In a recent paper, Juodis and Reese (2022, Journal of Business & Economic Statistics, 40, 1191–1203) (JR) show that the application of the CD test proposed by Pesaran (2004, General diagnostic tests for cross-sectional dependence in panels, CWPE 0435, Cambridge) to residuals from panels with latent factors results in over-rejection. They propose a randomized test statistic to correct for over-rejection, and add a screening component to achieve power. This article considers the same problem but from a different perspective and shows that the standard CD test remains valid if the latent factors are weak. A bias-corrected version, CD
$^{\ast}$, is proposed which is shown to be asymptotically standard normal under the null of error cross-sectional independence which has power against network-type alternatives.
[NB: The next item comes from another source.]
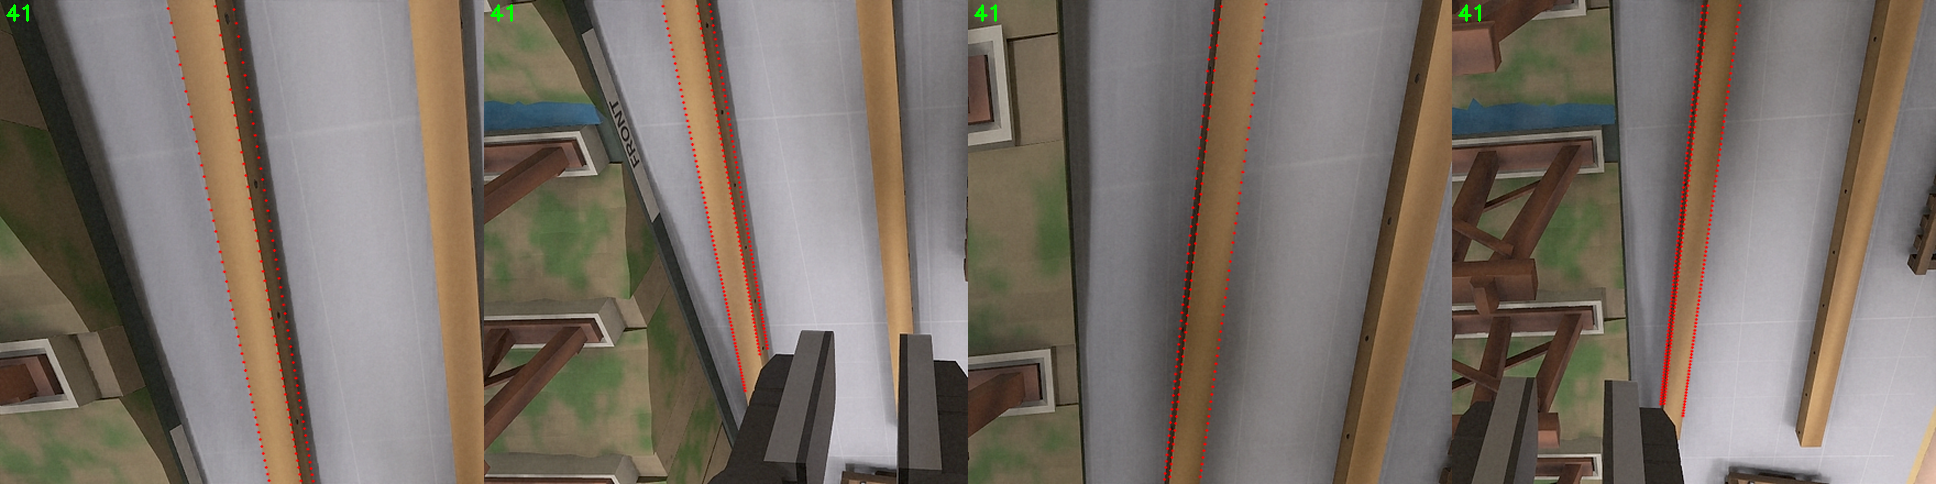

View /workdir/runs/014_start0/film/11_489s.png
This result is shown to hold for pure latent factor models as well as for panel regression models with latent factors. The case where the errors are serially correlated is also considered. Small sample properties of the CD
$^{\ast}$ test are investigated by Monte Carlo experiments and are shown to have satisfactory small sample properties. In an empirical application, using the CD
$^{\ast}$ test, it is shown that there remains spatial error dependence in a panel data model for real house price changes across 377 Metropolitan Statistical Areas in the United States, even after the effects of latent factors are filtered out.